Of course, she can’t believe that a mighty surgeon could like her, even though they have frequent friendly and amusing exchanges. Her confusion is manipulated by Guy’s sister Deborah, who is hankering after Dr. Broderick herself, and she convinces Jacky to agree to marry Guy, so as to avoid subjecting Dr. Broderick to idle gossip that he could be involved with such a lowly creature as herself. “It was so plainly a breach of hospital etiquette to have her life saved by its most eminent surgeon! Perhaps if he had known she was a nurse, he’d have left her lying there, and saved himself and everybody else a great deal of unpleasantness!”

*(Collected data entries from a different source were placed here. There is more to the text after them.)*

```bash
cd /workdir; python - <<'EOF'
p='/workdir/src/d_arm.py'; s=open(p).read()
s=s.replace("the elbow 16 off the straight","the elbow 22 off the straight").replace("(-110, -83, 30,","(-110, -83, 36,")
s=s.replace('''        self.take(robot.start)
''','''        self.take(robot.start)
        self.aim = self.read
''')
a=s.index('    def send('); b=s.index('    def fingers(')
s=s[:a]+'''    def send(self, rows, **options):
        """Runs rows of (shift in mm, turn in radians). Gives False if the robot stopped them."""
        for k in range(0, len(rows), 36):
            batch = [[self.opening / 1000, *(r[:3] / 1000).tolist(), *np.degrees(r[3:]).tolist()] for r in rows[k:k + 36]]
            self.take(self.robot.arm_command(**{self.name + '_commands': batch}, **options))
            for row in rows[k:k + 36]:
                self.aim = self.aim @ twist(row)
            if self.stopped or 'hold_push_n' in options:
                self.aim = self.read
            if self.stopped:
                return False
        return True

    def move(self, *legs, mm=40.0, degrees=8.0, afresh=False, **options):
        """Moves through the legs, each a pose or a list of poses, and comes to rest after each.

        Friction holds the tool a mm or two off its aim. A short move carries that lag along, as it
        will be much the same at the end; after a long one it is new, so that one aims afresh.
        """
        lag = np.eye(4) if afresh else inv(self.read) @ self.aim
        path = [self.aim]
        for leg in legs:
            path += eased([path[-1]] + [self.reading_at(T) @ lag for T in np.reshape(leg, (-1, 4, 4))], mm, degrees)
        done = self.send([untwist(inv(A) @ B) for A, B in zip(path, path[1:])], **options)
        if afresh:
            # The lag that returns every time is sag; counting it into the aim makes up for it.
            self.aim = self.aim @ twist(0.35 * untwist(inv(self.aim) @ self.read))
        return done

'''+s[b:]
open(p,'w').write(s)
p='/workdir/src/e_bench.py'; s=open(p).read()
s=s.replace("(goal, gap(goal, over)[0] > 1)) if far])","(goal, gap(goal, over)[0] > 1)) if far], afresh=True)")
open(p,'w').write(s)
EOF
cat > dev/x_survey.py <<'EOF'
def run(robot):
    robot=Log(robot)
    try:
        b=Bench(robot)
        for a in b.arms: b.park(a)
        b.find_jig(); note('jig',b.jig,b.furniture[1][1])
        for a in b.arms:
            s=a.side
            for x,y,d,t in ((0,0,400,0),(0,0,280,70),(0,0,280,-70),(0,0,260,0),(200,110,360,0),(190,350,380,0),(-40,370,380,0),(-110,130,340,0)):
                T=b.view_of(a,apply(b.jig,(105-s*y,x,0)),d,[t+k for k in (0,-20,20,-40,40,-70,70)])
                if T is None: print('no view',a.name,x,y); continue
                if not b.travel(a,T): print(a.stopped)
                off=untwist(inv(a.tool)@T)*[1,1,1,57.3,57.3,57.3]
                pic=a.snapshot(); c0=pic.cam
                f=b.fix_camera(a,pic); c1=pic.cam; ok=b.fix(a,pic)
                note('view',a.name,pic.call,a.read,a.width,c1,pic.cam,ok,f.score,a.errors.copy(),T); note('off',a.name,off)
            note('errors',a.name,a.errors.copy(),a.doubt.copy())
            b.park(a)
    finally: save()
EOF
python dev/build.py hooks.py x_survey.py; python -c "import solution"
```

For his part, Guy has been pressing her for her hand—insisting, actually, in the most unpleasant and frankly alarming way. He tells her he’d like to hold her in his hand—“Slowly, keeping his gaze on his palm, he closed his muscular hand till the fingers were pressed down tightly and his knuckles showed white.” Yikes! She valiantly resists: “You can’t just say ‘that’s for me’ as if I were a cake in a confectioner’s window,” she insists, but he does anyway. He doesn’t improve his case when he says, “As if a woman’s career mattered, when she has a chance of marrying!” (To her credit, she laughs in his face, saying, “Do men think they are the be-all and end-all of a woman’s existence? Do you think we’d throw anything over that we cared about, just to marry one of you?”) But she gets flustered when he kisses her, so she wonders, “Was this love, this pounding of the heart, this disturbance of the senses?” Eventually she figures out it’s not, but by then she believes it’s too late to get out of marrying Guy, which is a preposterous manifestation of honor, and I would say that it’s dishonorable to marry a man you don’t love, to yourself and to the gentleman in question.
Anyway,
everything sorts out in the end, as you know it will, but the great fun is
watching it all unfold. This book has some really lovely people in it, but tops
is Jacky’s nurse friend Bridget, who fortunately has to recover from her own
stomach troubles in the bed next to Jacky, so we have lots of time to
appreciate her sense of humor. Bridget is the kind of pal who, looking down on
her cafeteria tray, quips, “When I came off-duty I was hungry enough to eat a
dead dog, but I didn’t think I’d have to.” Pretty much everything she says is
equally glorious. Initially disappointed with Jacky’s looks, I was quickly won
over with her spunk and her ability to stand up for herself, even when facing dragons
like Dr. Broderick. I even liked Dr. Broderick, who really was mostly
respectful of Jacky, and at one point he berates himself for his hand in the
charade that was Jacky’s engagement to Guy in a way that felt honest: “Fool,
fool, fool! He had not even tried—not raised a hand to stop her falling into
Guy’s grasp. He’d shown too much darn self-sacrifice, too much nobility; in
fact, he’d been a stuffed shirt.” The question of who clubbed Jacky over the
head is a bit of unnecessary detour for the plot, though it’s not badly done,
and I was left wondering until the end, and the reveal offered some interesting
insights into minor characters. And the writing! So witty, so amusing, so
enjoyable! Writing this good is rare enough that it must be celebrated, and I
am happy to pop a cork for Norrey Ford and this lovely book.